Friday at the Weinstein Gallery: Opening reception for “Gordon Parks: Invisible Man and Segregation Story.”  The second exhibition of Parks’ work at the Weinstein includes two series of photographs Parks created for Life Magazine in the 1950s: the first for an essay promoting Ralph Ellison’s newly released novel “Invisible Man” and the second documenting life in the Jim Crow South through the experience of a multi-generational family. 6 to 8 p.m. Free. If you’ve never been to an opening reception at the intimate, influential gallery on West 46th St. in Minneapolis, this would be a good start. The exhibition closes May 14.

Photo by Petronella J. Ytsma
Canae Weiss and Erin Anderson Gardner in “Love Person”
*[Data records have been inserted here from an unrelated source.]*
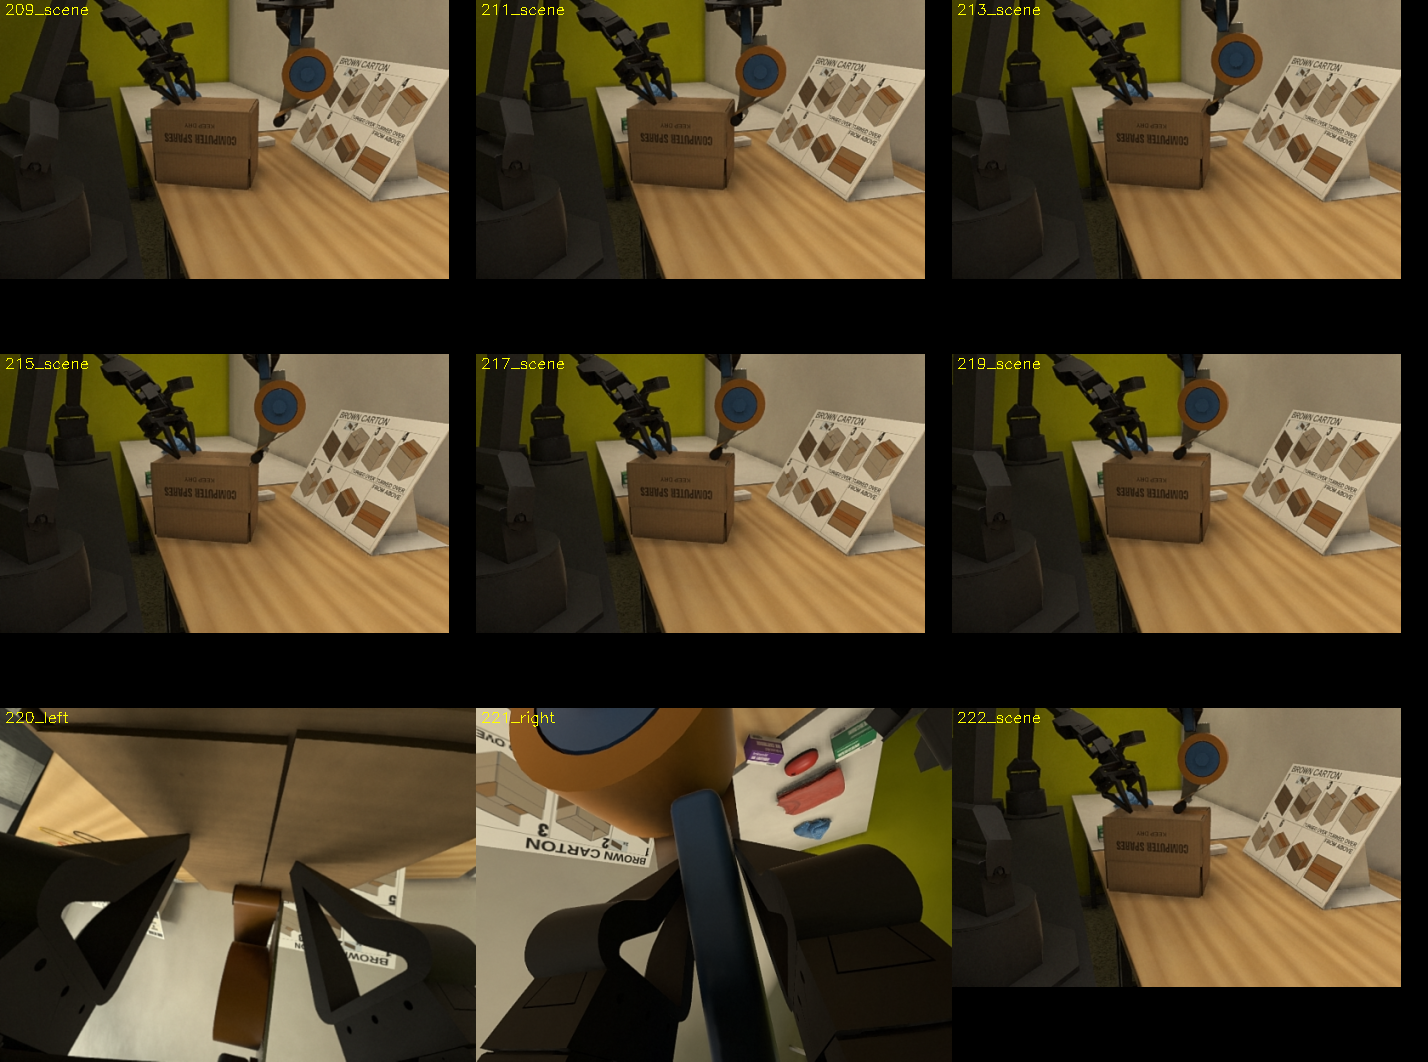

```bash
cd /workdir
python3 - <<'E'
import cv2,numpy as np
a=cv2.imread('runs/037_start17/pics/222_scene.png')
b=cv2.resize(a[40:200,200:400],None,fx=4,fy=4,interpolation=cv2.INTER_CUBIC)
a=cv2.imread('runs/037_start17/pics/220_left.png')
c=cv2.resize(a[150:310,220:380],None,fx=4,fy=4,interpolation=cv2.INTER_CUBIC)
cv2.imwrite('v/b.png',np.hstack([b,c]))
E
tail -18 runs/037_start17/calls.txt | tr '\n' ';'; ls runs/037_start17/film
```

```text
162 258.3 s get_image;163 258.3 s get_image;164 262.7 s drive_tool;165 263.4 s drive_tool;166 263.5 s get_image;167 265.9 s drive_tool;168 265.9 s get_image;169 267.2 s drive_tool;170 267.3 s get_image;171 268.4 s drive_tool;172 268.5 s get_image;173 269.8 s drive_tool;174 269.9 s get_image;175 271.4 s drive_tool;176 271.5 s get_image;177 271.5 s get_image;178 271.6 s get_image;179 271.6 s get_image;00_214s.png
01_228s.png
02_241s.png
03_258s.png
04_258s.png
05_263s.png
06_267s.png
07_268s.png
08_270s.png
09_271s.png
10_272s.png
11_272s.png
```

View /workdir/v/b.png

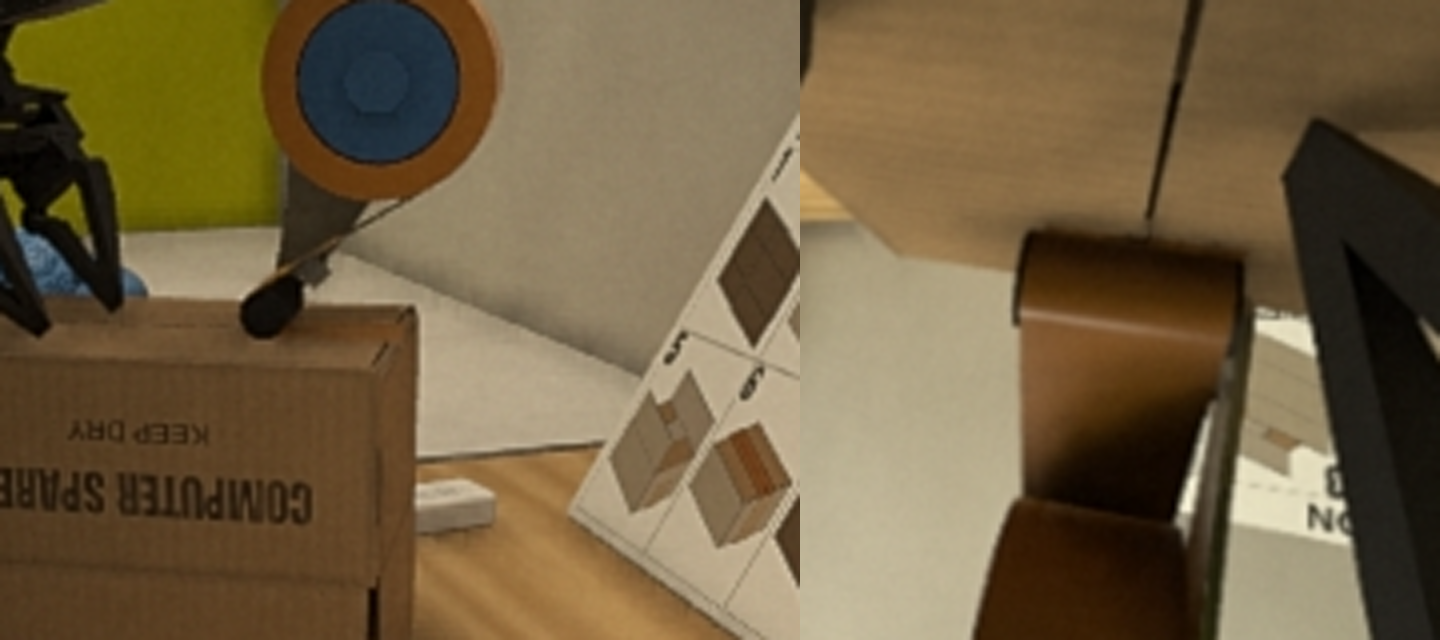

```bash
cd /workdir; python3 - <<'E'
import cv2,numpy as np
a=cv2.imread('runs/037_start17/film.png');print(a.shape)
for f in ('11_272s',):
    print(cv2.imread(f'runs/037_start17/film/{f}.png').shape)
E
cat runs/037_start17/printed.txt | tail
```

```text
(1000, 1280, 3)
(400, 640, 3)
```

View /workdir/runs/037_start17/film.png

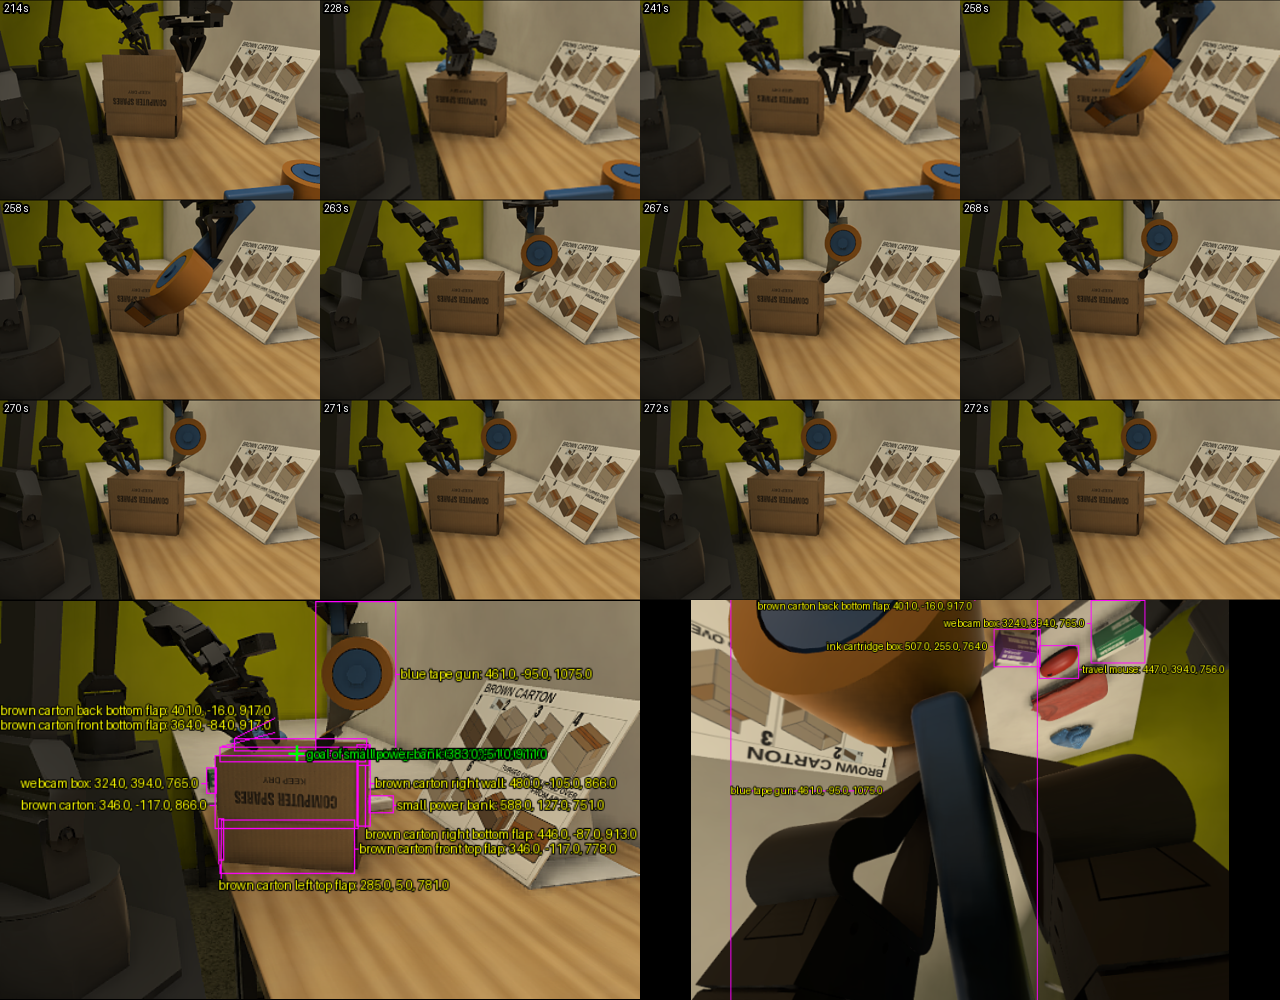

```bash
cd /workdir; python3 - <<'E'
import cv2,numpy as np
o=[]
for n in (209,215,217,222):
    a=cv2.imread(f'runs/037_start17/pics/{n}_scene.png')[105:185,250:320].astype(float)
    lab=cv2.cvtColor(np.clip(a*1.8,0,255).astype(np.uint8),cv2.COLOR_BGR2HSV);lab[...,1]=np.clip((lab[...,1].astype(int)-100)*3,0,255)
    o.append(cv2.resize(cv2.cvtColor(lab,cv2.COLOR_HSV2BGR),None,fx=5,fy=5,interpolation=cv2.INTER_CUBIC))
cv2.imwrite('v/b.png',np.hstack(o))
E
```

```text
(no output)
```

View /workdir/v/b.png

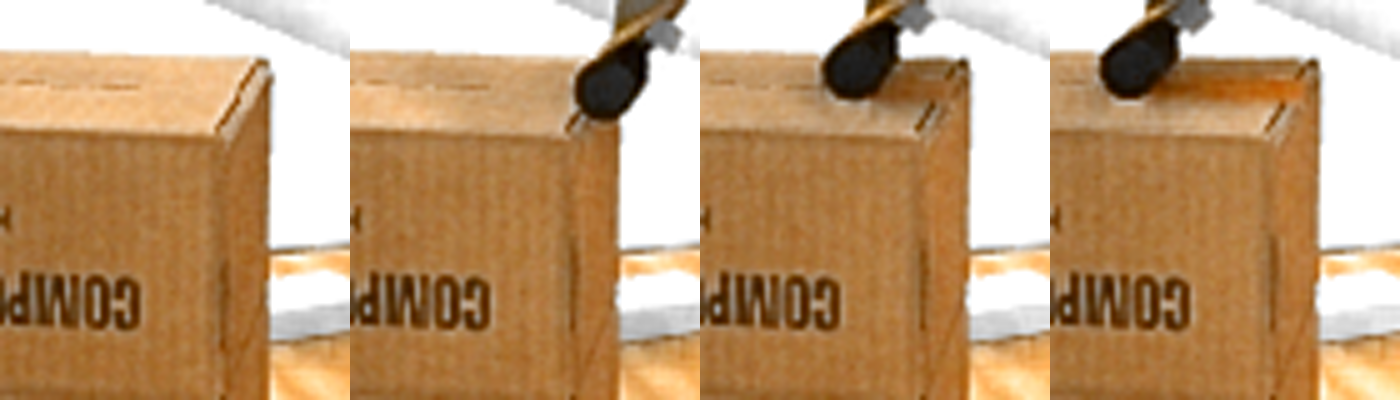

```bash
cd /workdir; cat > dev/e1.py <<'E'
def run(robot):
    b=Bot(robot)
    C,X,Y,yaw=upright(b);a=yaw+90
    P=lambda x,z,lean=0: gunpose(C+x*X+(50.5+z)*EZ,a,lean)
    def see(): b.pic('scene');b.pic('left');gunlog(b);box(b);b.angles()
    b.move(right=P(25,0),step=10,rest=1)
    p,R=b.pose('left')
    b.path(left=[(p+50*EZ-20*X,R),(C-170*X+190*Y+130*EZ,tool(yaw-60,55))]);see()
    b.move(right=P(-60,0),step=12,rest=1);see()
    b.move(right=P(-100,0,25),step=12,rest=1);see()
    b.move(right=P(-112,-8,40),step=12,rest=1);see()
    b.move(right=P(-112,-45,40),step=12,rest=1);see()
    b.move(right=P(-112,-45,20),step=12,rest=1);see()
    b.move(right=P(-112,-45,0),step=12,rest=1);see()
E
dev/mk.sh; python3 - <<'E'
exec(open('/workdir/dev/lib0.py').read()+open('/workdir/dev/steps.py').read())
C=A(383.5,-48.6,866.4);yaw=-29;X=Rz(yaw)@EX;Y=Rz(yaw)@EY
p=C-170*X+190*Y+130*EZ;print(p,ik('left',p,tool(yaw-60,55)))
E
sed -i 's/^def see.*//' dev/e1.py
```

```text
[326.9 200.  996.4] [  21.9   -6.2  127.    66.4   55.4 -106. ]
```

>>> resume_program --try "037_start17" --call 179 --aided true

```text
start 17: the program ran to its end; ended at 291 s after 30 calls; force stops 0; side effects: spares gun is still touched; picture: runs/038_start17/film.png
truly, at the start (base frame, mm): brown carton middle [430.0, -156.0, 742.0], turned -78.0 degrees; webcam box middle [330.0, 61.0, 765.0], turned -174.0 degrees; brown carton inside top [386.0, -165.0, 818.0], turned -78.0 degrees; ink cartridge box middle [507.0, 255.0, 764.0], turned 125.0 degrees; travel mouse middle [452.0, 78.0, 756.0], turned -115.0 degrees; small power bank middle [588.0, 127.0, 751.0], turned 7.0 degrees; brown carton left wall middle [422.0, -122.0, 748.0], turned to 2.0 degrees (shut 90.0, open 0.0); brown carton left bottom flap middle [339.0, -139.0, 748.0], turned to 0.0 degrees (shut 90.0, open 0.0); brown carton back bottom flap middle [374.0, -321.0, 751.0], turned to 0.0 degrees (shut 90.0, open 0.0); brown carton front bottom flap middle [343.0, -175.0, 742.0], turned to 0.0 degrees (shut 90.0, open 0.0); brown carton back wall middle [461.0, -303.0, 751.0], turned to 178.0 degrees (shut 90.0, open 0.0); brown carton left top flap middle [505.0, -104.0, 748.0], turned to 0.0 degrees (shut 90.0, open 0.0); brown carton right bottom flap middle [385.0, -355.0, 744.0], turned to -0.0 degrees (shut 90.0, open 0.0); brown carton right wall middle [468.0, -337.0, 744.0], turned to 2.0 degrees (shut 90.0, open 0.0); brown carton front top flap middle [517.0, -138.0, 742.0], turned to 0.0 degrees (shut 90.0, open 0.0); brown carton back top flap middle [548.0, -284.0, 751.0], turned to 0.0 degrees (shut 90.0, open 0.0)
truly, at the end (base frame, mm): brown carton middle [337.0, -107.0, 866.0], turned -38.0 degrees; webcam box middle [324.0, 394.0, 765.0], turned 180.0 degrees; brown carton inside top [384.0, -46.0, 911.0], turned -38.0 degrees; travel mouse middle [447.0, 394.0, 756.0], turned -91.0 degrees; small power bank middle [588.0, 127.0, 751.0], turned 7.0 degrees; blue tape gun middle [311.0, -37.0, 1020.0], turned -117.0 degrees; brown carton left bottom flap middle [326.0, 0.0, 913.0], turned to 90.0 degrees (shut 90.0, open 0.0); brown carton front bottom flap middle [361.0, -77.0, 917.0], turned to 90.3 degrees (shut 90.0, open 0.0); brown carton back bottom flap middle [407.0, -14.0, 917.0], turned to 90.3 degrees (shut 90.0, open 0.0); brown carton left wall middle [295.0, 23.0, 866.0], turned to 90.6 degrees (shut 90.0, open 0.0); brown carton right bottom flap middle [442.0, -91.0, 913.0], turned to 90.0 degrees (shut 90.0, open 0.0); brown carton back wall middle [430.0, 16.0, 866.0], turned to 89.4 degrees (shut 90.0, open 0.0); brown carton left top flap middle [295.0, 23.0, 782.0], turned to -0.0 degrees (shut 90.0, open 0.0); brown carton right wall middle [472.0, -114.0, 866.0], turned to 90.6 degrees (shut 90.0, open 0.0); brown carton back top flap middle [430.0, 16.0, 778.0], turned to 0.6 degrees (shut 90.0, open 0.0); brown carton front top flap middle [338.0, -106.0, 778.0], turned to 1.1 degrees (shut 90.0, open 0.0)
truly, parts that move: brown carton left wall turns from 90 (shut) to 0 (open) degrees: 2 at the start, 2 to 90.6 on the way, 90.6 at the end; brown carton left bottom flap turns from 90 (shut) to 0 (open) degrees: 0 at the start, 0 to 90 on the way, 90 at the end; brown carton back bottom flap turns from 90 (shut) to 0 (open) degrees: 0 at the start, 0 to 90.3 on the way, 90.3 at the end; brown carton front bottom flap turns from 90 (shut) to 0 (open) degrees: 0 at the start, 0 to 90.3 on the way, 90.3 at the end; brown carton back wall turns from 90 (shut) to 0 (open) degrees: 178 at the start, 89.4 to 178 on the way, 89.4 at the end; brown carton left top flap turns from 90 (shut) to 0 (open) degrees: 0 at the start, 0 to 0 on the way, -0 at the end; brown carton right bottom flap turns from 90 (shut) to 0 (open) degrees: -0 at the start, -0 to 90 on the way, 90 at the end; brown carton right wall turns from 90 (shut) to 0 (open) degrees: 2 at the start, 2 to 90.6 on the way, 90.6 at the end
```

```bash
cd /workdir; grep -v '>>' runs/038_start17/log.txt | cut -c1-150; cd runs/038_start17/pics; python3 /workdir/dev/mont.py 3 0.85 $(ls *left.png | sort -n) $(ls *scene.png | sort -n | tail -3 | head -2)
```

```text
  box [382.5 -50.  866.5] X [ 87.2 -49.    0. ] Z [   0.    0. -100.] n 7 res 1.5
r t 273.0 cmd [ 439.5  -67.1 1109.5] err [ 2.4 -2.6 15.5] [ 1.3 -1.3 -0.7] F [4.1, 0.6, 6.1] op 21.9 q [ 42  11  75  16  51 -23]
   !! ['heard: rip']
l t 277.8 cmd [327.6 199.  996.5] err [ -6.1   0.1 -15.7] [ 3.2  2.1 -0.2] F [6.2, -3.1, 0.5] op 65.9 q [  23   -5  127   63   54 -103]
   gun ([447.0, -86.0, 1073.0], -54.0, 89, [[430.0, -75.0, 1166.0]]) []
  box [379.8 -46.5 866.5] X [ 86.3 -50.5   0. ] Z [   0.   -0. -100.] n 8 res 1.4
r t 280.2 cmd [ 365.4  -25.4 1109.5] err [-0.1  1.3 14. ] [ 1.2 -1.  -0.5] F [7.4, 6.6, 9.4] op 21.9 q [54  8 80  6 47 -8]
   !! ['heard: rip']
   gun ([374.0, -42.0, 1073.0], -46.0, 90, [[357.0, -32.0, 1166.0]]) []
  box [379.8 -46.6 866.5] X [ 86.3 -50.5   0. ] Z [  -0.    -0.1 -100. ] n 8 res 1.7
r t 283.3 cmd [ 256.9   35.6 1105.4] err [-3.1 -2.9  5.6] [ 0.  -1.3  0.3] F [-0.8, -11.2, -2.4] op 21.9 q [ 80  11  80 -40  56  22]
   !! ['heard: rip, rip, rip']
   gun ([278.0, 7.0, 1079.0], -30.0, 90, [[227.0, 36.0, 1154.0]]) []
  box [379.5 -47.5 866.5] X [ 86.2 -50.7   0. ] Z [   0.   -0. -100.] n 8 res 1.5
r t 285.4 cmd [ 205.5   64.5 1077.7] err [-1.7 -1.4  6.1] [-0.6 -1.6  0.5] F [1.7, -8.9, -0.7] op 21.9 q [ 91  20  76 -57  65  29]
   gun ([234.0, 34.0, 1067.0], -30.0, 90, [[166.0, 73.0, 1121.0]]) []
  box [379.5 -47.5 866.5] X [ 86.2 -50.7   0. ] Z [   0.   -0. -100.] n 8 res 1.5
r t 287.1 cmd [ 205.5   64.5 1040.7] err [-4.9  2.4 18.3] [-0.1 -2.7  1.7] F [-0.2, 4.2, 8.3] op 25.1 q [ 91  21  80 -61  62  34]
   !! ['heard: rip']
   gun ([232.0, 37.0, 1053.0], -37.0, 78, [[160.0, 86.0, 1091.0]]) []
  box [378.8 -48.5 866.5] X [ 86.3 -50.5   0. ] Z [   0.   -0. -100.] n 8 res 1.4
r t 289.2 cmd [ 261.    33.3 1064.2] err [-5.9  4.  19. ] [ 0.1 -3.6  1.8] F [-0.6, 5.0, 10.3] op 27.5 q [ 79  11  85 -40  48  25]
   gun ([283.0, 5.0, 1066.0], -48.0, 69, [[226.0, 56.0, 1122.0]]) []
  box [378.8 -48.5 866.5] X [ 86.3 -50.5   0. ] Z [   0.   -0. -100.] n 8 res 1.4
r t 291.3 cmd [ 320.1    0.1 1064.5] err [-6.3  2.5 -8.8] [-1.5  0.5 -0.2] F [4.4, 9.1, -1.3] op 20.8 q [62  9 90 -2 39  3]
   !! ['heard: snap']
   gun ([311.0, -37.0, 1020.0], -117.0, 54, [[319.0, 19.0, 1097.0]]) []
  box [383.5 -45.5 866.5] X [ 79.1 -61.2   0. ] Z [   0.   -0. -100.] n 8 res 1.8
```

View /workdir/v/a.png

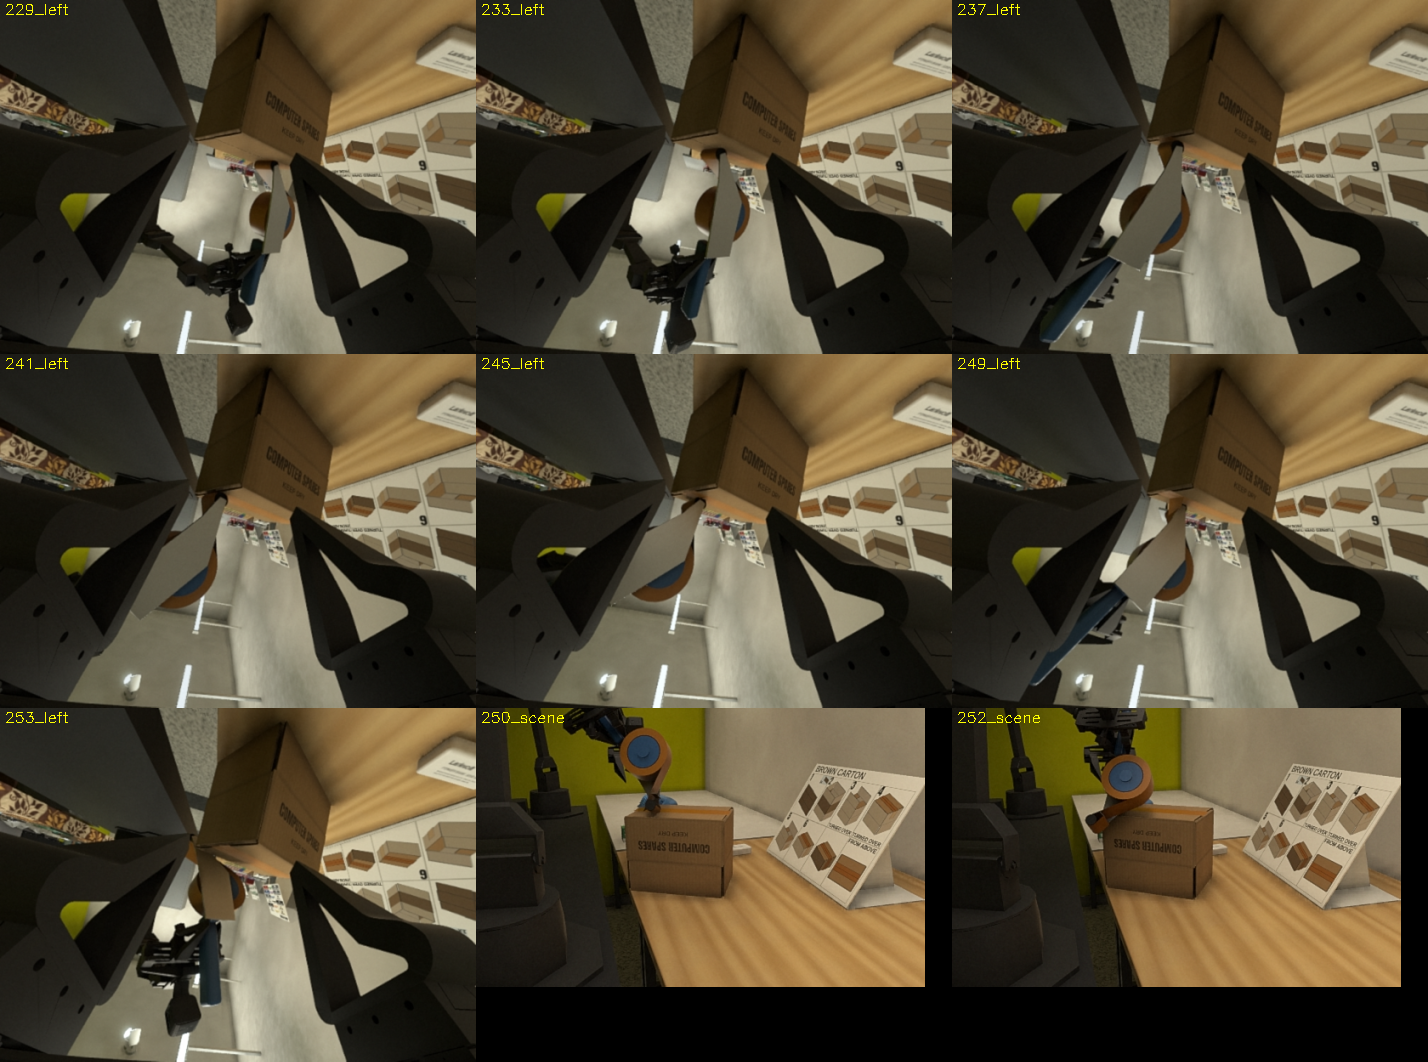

Opens Friday at the Park Square: “Love Person.” We’ve heard the saying “love is blind,” but what if love is deaf? What if it speaks Sanskrit or teaches poetry or sends an email to the wrong person by mistake? In Aditi Kapil’s new play, told in ASL, Sanskrit and English, four people struggle to communicate in ways they can all understand. Adult language, sexual references and adult situations. With Elizabeth Efteland, Erin Anderson Gardner, Imram Sheikh and Canae Weiss; directed by Kapil. 7:30 p.m. on the proscenium stage. FMI and tickets ($40/$60). Ends April 10. Here’s a trailer.

Hot tix

Events at The Museum of Russian Art seem to sell out faster than we can mention them. On Monday, April 18, Tom Hanson – diplomat in residence at UMD’s Alsworth Institute, former State Department foreign service officer who served in U.S. embassies in the Soviet Union, East Germany, France, Norway, Sweden and Georgia, most recently Director for NATO and European Affairs at the Atlantic Council of the United States in Washington, D.C. (whew) – will lead a conversation called “Current Trends in Europe.” 5:30 p.m. Registration required ($20/$15 members). Arrive early (TMORA is one museum that’s open on Mondays) and enjoy the exhibitions “Masterpieces of the 20th Century: Russian Realistic Tradition” and “Olexa Bulavitsky: Immigrant Experiences and Ukrainian-American Art.”